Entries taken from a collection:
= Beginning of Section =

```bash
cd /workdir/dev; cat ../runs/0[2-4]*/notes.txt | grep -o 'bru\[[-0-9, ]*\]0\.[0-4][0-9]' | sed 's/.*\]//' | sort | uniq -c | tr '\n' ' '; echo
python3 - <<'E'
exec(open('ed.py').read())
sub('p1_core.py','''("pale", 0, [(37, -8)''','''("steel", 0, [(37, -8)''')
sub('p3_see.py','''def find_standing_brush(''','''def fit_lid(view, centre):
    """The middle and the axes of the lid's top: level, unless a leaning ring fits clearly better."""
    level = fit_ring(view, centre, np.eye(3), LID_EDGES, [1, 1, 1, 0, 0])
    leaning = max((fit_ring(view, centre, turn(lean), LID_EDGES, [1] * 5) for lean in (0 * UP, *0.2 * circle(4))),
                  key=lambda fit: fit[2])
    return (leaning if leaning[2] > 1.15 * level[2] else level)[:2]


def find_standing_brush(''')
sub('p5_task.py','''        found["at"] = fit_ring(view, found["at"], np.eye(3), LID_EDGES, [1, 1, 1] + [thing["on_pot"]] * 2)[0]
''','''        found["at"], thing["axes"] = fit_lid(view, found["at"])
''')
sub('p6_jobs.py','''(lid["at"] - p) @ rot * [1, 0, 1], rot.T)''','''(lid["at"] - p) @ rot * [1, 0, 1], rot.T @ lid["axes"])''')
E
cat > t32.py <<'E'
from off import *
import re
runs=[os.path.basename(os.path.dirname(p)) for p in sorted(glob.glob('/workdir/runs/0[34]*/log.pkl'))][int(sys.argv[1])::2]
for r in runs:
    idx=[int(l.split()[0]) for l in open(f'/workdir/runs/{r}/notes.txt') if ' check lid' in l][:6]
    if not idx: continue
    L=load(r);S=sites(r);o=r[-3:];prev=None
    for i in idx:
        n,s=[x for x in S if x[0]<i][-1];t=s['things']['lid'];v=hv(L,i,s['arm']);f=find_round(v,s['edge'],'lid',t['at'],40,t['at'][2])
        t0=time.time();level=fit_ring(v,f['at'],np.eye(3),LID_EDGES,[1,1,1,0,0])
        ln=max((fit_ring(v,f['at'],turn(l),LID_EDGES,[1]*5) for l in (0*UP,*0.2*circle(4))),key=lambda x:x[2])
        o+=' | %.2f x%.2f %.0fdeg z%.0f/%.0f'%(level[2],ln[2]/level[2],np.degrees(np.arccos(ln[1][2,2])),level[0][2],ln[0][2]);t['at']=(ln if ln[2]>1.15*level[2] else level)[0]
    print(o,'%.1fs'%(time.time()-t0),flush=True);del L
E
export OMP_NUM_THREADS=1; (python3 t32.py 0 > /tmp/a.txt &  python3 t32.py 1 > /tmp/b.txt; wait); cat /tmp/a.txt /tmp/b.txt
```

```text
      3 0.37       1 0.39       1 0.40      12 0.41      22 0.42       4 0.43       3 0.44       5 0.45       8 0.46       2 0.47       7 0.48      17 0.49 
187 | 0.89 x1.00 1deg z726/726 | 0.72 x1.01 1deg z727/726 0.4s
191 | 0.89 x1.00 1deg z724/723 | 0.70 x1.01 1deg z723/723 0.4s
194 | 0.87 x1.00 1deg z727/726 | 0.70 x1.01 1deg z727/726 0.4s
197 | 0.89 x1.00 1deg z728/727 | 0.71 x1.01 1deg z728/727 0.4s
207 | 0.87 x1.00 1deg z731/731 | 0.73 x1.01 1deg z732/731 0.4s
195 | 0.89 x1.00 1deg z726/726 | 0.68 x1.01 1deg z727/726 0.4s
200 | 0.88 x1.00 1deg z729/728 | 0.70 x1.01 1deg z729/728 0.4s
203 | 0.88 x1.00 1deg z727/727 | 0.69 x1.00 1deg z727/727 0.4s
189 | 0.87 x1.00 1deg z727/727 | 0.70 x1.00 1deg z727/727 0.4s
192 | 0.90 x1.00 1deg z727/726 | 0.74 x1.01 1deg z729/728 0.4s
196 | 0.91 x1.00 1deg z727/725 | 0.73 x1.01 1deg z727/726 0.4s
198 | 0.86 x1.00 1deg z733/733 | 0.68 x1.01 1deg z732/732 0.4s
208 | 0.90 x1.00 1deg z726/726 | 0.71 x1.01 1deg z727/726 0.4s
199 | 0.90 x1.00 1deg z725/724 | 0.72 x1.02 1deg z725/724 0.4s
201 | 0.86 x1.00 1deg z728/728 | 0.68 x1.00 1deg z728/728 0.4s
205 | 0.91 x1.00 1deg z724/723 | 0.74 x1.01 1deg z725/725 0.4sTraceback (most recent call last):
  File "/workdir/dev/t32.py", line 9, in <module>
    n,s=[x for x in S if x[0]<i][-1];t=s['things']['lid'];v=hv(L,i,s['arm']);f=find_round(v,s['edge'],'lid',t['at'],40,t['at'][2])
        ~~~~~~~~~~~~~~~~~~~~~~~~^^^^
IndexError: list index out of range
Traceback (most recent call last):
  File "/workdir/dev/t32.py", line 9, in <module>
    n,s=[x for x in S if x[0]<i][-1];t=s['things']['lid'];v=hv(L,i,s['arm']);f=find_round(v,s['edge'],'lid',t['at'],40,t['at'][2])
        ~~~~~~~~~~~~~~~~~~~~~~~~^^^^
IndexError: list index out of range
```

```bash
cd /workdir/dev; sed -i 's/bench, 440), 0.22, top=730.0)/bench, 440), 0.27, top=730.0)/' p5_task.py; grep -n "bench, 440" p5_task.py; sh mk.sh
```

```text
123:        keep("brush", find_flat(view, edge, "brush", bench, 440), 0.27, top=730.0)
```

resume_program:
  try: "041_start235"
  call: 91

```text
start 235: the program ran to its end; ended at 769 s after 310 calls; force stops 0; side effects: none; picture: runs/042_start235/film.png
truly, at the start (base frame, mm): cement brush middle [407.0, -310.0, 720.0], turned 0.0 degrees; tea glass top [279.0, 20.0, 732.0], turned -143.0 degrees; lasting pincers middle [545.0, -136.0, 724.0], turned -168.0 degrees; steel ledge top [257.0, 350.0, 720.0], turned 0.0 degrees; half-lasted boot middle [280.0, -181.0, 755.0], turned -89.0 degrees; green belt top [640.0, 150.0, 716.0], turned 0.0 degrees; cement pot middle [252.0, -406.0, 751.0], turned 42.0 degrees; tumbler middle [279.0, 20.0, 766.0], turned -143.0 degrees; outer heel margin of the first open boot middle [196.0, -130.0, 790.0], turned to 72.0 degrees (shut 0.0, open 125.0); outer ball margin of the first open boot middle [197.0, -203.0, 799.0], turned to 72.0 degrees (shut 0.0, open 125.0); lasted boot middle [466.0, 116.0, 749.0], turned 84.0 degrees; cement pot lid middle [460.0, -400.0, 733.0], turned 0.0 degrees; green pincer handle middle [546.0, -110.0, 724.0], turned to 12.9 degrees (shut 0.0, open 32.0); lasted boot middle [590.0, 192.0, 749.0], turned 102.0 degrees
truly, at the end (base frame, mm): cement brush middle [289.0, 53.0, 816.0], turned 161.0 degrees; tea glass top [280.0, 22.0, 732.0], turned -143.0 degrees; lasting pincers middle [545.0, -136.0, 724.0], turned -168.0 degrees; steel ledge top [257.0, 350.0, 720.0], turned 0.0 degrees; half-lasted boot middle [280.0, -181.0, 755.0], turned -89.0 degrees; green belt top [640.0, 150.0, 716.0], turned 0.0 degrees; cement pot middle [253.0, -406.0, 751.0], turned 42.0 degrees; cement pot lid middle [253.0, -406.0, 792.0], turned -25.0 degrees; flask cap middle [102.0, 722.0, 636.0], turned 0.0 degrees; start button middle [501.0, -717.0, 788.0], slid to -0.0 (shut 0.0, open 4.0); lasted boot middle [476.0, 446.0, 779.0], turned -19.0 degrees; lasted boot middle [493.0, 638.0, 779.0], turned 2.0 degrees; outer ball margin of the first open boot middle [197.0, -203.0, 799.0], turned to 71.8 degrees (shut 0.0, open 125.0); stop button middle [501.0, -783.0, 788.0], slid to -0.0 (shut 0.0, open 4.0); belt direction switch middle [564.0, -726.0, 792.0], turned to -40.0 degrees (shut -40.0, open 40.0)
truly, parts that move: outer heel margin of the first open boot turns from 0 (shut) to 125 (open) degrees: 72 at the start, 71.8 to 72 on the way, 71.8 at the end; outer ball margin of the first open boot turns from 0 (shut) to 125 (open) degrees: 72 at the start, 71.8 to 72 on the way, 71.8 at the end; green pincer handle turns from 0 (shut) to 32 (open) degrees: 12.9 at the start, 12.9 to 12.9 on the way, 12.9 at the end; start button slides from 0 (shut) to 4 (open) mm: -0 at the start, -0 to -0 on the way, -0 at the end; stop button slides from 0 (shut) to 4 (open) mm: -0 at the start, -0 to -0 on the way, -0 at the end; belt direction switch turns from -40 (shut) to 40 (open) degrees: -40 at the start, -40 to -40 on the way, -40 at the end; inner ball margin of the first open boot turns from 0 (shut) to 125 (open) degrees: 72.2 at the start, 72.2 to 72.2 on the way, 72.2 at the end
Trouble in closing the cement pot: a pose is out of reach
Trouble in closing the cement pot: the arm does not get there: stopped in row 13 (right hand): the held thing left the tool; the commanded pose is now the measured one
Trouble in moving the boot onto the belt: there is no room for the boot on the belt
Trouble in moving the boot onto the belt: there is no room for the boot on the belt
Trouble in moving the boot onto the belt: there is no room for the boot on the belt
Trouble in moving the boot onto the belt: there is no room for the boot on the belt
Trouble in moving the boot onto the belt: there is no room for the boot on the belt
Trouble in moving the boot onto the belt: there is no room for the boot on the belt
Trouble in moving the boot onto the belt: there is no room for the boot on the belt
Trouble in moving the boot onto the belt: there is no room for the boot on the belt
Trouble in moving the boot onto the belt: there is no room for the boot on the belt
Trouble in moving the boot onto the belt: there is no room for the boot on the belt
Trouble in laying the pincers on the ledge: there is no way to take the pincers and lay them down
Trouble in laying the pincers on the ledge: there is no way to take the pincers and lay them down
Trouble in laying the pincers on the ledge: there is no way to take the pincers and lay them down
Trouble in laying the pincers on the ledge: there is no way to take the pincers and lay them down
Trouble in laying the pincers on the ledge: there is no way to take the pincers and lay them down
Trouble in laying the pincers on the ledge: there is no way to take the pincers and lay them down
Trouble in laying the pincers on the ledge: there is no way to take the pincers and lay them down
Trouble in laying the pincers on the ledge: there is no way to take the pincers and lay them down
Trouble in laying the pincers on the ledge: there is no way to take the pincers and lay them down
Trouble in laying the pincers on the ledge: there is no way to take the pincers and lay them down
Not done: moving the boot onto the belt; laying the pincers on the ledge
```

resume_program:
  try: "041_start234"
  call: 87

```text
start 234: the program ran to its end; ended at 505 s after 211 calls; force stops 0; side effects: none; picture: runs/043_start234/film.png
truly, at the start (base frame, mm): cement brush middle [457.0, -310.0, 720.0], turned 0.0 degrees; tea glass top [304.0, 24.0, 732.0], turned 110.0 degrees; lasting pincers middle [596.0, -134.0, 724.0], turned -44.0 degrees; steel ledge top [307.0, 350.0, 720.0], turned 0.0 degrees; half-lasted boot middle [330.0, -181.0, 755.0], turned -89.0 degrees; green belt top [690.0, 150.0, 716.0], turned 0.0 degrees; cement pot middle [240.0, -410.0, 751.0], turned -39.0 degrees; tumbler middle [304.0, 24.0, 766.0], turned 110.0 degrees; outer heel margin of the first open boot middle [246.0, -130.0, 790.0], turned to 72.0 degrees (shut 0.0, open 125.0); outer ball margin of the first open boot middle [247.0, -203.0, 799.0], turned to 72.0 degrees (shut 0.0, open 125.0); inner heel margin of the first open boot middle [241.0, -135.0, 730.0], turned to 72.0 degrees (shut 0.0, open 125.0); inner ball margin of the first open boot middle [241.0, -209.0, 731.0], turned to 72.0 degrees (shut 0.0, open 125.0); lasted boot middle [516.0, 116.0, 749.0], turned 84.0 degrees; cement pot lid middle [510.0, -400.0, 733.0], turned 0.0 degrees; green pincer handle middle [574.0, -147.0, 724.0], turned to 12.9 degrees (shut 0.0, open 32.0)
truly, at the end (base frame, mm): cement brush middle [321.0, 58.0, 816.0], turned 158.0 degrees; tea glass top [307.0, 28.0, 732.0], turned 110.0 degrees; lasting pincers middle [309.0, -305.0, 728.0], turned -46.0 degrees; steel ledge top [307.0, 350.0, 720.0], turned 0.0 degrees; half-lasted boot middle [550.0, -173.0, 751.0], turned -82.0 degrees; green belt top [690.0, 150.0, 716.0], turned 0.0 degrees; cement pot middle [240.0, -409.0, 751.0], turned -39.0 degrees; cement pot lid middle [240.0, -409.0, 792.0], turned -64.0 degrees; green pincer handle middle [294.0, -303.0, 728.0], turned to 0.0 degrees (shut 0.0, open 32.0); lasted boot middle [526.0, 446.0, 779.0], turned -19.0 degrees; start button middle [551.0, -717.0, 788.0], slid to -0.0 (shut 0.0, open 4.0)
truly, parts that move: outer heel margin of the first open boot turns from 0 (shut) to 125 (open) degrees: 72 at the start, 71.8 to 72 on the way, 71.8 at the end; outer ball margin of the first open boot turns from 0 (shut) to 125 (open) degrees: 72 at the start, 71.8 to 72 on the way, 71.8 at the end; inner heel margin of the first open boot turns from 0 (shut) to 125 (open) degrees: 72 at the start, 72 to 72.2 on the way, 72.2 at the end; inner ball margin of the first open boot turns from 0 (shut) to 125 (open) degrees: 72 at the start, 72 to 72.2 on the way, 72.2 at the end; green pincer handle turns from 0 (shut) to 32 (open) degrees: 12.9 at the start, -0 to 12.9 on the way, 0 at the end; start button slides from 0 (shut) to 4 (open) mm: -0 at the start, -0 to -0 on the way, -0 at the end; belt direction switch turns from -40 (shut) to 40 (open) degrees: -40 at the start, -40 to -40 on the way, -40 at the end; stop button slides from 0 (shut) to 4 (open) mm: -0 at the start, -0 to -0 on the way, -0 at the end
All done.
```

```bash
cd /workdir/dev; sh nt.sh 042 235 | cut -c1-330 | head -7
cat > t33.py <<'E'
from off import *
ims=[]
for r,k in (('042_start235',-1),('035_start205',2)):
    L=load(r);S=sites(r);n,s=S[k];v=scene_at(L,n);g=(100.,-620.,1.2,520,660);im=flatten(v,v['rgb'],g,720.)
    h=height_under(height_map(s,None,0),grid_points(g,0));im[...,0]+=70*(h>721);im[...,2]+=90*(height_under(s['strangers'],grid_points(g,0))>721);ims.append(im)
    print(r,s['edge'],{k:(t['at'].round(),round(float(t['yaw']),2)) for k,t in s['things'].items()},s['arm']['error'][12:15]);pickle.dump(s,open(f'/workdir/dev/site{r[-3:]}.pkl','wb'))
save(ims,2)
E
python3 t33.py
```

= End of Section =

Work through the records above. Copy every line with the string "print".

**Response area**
    print(o,'%.1fs'%(time.time()-t0),flush=True);del L
    print(r,s['edge'],{k:(t['at'].round(),round(float(t['yaw']),2)) for k,t in s['things'].items()},s['arm']['error'][12:15]);pickle.dump(s,open(f'/workdir/dev/site{r[-3:]}.pkl','wb'))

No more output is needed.